INDRAMAYU, iNewsIndramayu.id – Pihak PT Pertamina EP Jatibarang Field memberikan penjelasan Pertamina soal kebakaran yang sempat melanda fasilitas unloading Stasiun Pengumpul Utama (SPU) Cemara, Desa Rajaiyang, Kecamatan Losarang, Kabupaten Indramayu. Insiden yang terjadi pada Rabu (6/5/2026) siang tersebut sempat menarik perhatian publik sebelum akhirnya berhasil dipadamkan sepenuhnya oleh tim internal perusahaan dalam waktu singkat.
Berdasarkan keterangan resmi, peristiwa tersebut terjadi sekitar pukul 12.30 WIB di area operasional perusahaan. Begitu titik api terdeteksi, protokol keamanan tingkat tinggi langsung diaktifkan guna melindungi aset serta memastikan keselamatan seluruh personel yang sedang bertugas di kawasan tersebut agar dampak kerusakan tidak meluas.
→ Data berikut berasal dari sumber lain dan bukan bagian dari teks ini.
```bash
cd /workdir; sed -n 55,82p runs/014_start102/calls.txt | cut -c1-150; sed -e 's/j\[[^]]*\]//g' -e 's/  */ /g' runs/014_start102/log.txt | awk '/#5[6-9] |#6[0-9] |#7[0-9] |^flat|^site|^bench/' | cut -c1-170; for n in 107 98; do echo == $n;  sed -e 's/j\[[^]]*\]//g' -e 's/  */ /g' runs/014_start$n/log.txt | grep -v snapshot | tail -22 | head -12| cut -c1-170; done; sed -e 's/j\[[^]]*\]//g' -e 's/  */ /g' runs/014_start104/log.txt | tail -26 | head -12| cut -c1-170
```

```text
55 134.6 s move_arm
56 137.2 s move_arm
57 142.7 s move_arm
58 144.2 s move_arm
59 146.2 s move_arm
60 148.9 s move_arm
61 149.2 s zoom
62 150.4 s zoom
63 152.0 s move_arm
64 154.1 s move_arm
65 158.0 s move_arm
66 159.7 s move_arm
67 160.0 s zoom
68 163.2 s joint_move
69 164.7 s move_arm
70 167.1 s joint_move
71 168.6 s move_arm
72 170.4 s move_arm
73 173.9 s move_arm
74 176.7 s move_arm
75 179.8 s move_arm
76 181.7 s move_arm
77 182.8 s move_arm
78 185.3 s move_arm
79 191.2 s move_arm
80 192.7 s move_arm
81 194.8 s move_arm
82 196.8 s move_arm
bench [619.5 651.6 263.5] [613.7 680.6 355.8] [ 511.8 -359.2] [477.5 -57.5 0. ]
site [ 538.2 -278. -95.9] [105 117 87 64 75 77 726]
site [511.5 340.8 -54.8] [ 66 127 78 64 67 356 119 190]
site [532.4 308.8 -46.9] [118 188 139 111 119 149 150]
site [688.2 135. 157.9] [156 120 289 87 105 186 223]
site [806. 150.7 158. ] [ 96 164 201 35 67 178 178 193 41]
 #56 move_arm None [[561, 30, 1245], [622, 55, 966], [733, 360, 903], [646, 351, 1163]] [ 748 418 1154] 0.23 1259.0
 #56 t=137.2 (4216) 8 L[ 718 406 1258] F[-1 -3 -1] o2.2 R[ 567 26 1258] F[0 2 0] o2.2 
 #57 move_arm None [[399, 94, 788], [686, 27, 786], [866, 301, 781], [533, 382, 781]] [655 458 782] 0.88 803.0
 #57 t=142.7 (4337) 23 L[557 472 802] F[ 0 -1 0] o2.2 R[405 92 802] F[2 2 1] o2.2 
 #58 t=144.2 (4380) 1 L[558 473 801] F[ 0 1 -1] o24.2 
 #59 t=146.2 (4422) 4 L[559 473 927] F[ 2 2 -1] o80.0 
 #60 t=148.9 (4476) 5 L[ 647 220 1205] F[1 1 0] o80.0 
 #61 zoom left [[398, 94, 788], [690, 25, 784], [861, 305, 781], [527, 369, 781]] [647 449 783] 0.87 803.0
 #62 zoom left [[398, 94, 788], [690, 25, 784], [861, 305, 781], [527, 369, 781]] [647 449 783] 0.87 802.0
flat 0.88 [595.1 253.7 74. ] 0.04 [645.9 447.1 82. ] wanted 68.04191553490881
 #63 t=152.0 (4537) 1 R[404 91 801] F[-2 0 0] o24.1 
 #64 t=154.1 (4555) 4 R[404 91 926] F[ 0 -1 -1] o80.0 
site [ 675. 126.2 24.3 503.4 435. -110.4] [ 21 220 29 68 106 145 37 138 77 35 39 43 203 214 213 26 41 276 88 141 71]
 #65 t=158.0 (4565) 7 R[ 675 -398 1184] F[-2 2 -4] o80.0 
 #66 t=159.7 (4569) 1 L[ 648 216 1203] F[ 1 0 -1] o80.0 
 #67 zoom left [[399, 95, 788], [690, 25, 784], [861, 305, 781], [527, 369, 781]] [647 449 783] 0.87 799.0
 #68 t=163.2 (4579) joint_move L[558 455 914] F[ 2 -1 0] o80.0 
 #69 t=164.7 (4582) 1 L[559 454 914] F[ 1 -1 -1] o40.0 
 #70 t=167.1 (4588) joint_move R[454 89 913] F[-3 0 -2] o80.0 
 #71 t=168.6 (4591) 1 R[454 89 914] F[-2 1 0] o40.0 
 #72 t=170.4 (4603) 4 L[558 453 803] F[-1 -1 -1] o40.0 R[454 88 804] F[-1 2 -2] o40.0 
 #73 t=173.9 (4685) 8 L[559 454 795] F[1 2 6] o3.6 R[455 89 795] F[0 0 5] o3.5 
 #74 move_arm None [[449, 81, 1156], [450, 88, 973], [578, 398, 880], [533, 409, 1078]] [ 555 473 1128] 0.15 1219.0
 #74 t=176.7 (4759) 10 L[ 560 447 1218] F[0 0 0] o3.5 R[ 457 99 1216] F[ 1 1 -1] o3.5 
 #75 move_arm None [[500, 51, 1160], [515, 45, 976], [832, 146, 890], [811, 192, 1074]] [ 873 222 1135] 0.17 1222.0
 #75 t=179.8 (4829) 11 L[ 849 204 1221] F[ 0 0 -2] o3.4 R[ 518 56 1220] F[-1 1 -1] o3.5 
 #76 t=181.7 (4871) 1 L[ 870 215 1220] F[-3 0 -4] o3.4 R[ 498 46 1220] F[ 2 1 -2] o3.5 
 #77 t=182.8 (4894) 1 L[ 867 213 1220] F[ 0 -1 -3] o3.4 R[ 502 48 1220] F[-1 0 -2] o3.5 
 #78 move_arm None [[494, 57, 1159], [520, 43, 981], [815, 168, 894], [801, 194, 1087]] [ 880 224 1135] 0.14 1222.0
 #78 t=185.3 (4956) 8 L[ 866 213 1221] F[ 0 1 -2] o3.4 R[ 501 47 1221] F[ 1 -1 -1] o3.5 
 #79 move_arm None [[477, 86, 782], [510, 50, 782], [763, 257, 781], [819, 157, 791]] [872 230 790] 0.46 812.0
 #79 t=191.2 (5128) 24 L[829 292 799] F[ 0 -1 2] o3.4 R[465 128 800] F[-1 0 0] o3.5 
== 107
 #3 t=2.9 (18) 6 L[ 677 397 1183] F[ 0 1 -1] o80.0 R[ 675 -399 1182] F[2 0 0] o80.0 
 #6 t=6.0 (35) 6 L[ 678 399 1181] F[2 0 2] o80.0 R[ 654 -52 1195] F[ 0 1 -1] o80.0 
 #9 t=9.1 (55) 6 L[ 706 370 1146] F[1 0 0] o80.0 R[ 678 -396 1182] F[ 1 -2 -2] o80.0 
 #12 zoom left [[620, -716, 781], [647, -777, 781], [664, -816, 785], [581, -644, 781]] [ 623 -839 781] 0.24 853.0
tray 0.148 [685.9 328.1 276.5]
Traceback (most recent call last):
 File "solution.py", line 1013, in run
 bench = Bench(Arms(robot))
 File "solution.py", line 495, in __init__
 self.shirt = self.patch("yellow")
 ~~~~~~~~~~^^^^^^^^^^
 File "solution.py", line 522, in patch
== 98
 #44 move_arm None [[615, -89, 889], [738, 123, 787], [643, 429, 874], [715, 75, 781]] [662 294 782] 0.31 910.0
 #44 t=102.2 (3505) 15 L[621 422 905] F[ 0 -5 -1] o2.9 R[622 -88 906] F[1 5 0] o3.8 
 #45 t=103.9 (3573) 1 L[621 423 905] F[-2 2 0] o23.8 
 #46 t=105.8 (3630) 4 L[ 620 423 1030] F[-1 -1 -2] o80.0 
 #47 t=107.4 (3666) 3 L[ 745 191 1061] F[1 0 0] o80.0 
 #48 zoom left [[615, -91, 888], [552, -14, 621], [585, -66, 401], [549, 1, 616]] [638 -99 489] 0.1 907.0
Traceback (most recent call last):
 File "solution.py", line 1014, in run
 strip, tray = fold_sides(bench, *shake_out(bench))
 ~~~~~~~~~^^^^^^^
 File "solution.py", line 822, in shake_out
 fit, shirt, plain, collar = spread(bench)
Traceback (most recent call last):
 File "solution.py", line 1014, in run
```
Tim Penanggulangan Keadaan Darurat langsung diterjunkan ke lokasi untuk menangani sumber api dan mencegah penyebaran. Penanganan dilakukan dengan prosedur teknis sesuai standar keselamatan perusahaan yang berlaku secara nasional. Petugas pemadam internal bergerak cepat melakukan isolasi terhadap material yang mudah terbakar di sekitar titik api utama.
Melalui penanganan yang terukur dan sistematis, situasi darurat tersebut tidak berlangsung lama. Sekira pukul 13.40 WIB, api berhasil dipadamkan setelah proses penanganan intensif di titik kejadian. Penanganan yang sigap ini memastikan bahwa operasional di unit lain tidak terganggu secara signifikan dan pasokan energi tetap dalam kondisi aman.
Dalam penjelasan Pertamina soal kebakaran tersebut, pihak perusahaan memberikan jaminan bahwa situasi di lapangan sudah dalam kondisi yang sangat kondusif. Manajemen memastikan kondisi di lokasi telah terkendali dan tidak menimbulkan korban jiwa maupun luka-luka, sekaligus menegaskan keamanan lingkungan di sekitar wilayah operasional Kecamatan Losarang.
“Kami telah membentuk tim investigasi untuk mengetahui penyebab terjadinya peristiwa ini. Tidak ada personil yang terluka dan dampak sosial lingkungan dari kejadian ini,” kata Manager Communication Relations & CID Pertamina EP, Pinto Budi Bowo Laksono.
Langkah investigasi kini berjalan secara komprehensif untuk memastikan penyebab pasti kebakaran sekaligus mengantisipasi potensi risiko lanjutan di fasilitas tersebut. Tim ahli diterjunkan untuk melakukan audit internal terhadap infrastruktur di SPU Cemara guna mencegah terulangnya insiden serupa di masa mendatang.